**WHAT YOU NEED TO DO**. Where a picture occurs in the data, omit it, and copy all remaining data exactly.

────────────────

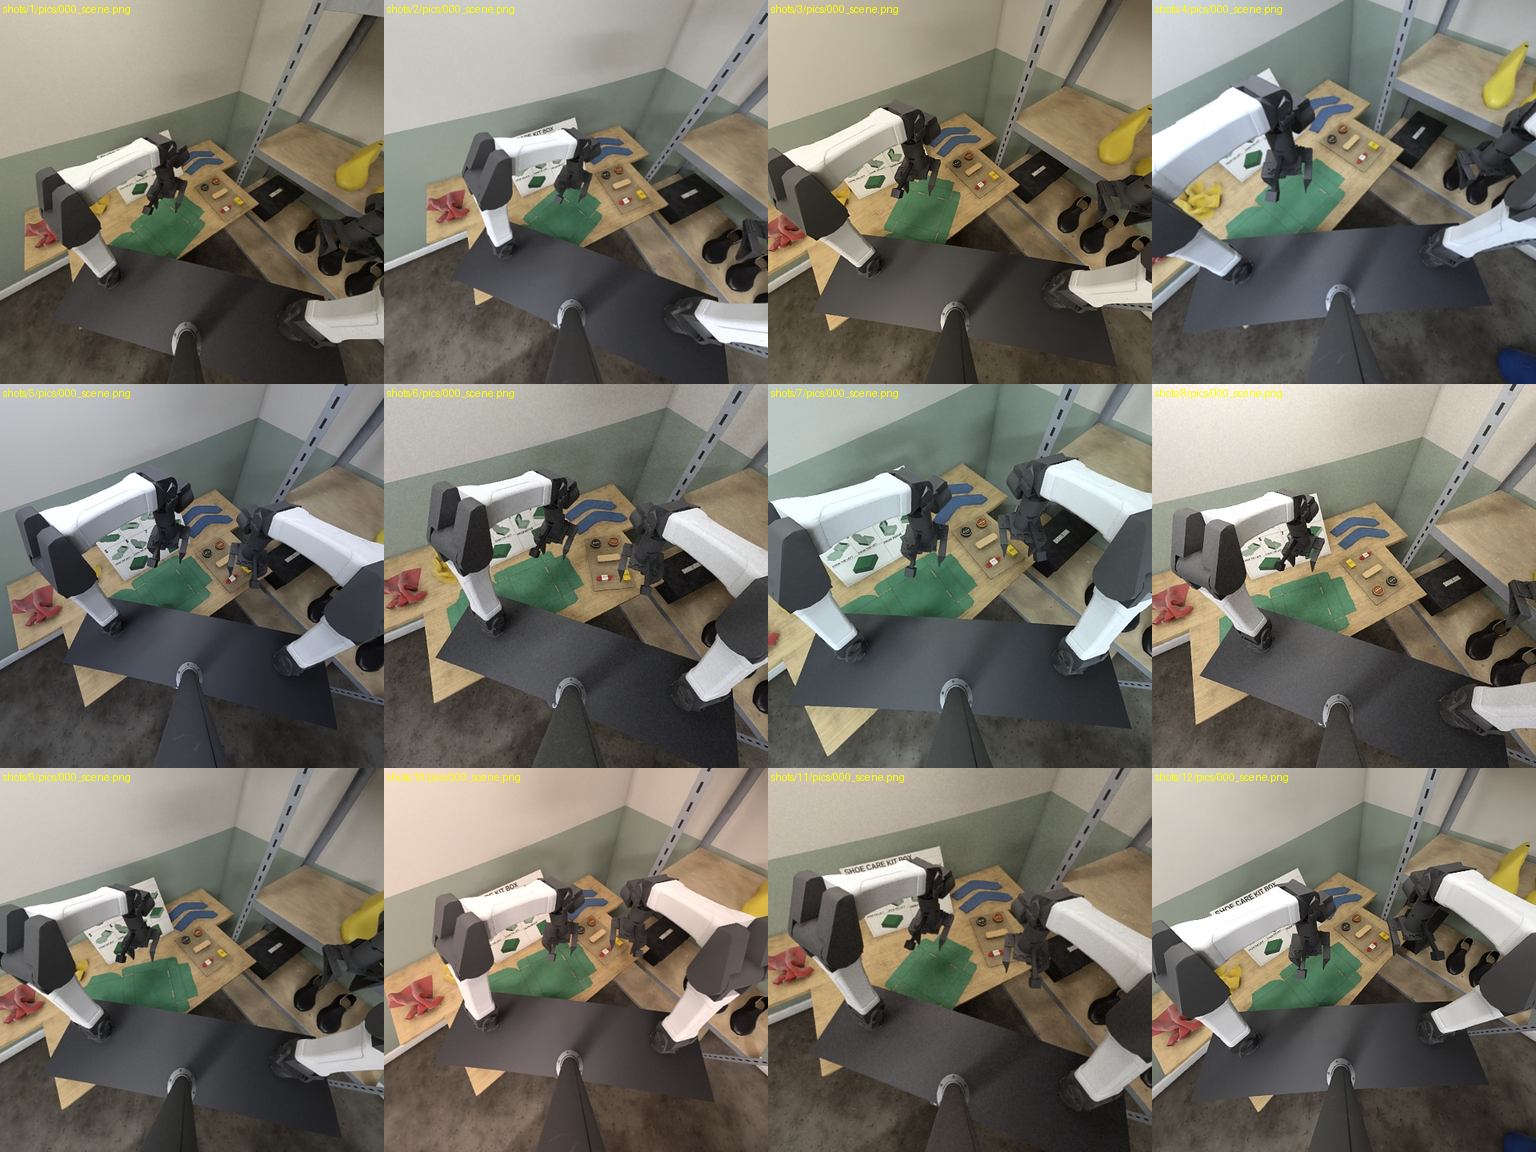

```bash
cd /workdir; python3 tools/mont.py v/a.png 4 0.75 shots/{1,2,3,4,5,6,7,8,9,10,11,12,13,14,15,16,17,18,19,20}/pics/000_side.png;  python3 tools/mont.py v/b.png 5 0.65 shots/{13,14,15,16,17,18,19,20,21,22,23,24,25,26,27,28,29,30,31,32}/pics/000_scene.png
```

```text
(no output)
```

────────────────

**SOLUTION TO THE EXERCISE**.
```bash
cd /workdir; python3 tools/mont.py v/a.png 4 0.75 shots/{1,2,3,4,5,6,7,8,9,10,11,12,13,14,15,16,17,18,19,20}/pics/000_side.png;  python3 tools/mont.py v/b.png 5 0.65 shots/{13,14,15,16,17,18,19,20,21,22,23,24,25,26,27,28,29,30,31,32}/pics/000_scene.png
```

```text
(no output)
```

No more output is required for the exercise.